The only exception has been for unaccompanied minors.

 

However, with the pandemic easing and the availability of vaccinations, the question of whether Title 42 is still justified has surfaced, and the Biden administration is still sticking to the May 23 date to end it.

 

Manchin also blasted Biden’s announcement Friday.

 

“Today’s announcement by the CDC and the Biden Administration is a frightening decision,” he said in a statement. “Title 42 has been an essential tool in combatting the spread of COVID-19 and controlling the influx of migrants at our southern border. We are already facing an unprecedented increase in migrants this year, and that will only get worse if the Administration ends the Title 42 policy. We are nowhere near prepared to deal with that influx. Until we have comprehensive, bipartisan immigration reform that commits to securing our borders and providing a pathway to citizenship for qualified immigrants, Title 42 must stay in place.”

 

Manchin said that in fiscal year 2021, encounters with migrants reached an all-time high of 1.7 million people, which is four times higher than the 400,000 encounters reported the previous year, and the United States is on pace to set a new record again this year. Through the first five months of fiscal year 2022, the Department of Homeland Security (DHS) reports that Customs and Border Patrol (CBP) has experienced more than 838,000 migrant encounters.

 

Earlier this week, Manchin also sent a letter to CDC Director Rochelle Walensky asking her to extend the Title 42 policy due to rising Covid-19 cases across the globe and record migrant encounters.

 

Manchin said Title 42 has been a valuable tool during the pandemic, but the threat is not over.

 

“With encounters along our southern border surging and the highly transmissible Omicron BA.2 subvariant emerging as the dominant strain in the United States, now is not the time to throw caution to the wind,” he said. “I urge you to again renew this common-sense policy that has been in effect – under both Republican and Democratic administrations – since March 2020.”

 

Kate Bedingfield, White House communications director, said in news reports earlier this week an “influx” is expected when Title 42 is lifted.

 

“We have every expectation that when the CDC ultimately decides it’s appropriate to lift Title 42, there will be an influx of people to the border,” she said. “And so we are doing a lot of work to plan for that contingency.”

 

According to the Department of Homeland Security (DHS), over the course of 2021 Border Patrol agents carried out 1,111,609 expulsions under Title 42, including over 150,000 parents and children traveling as a family.

 

“The broad use of Title 42 has not only had a negative effect on asylum seekers, it also paradoxically served to increase the number of border crossings,” the DHS said.
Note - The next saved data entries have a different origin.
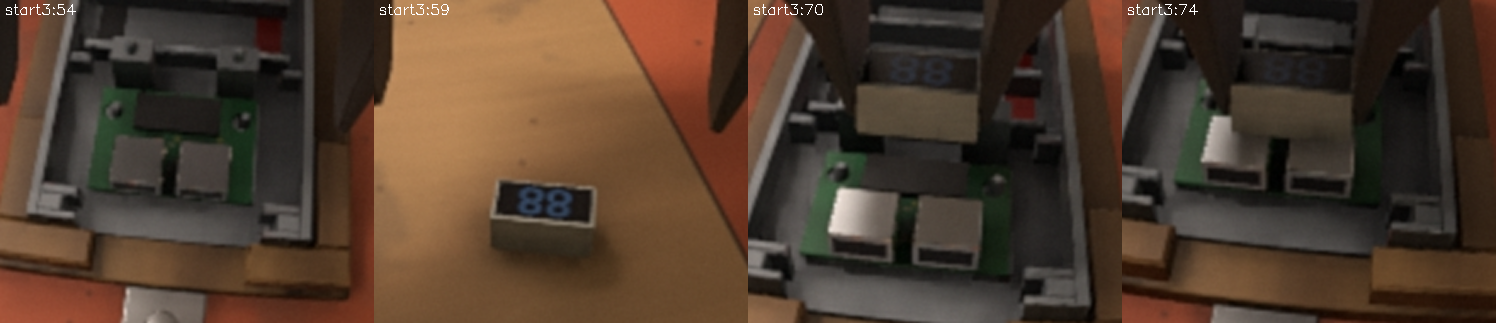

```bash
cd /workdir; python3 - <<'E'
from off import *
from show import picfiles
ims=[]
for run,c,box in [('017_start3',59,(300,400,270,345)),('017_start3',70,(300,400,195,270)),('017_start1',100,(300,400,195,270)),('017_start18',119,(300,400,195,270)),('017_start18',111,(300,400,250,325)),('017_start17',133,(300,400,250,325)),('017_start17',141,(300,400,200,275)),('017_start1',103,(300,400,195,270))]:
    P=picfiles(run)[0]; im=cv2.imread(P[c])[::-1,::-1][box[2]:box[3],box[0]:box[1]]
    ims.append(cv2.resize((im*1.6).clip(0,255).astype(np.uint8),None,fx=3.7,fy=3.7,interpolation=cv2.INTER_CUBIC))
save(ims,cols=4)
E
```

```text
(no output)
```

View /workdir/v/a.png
That’s because it has created a situation in which many people expelled back to Mexico make at least one additional attempt to cross the border.

 

The DHS said it is implementing a comprehensive strategy to address a potential increase in the number of border encounters.

 

According to the agency’s website, “The strategy includes: 1) Acquiring and deploying resources to address increased volumes; 2) Delivering a more efficient and fair immigration process; 3) Processing and removing those who do not have valid claims; and 4) Working with other countries in the Western Hemisphere to manage migration and address root causes.”

 

In its fiscal year 2022 appropriations bill, Congress provided an additional $1.45 billion for a potential Southwest border surge.

 

“There is broad agreement that our immigration system is fundamentally broken. The Biden-Harris Administration continues to call on Congress to pass legislation that holistically addresses the root causes of migration, fixes the immigration system, and strengthens legal pathways,” the agency said.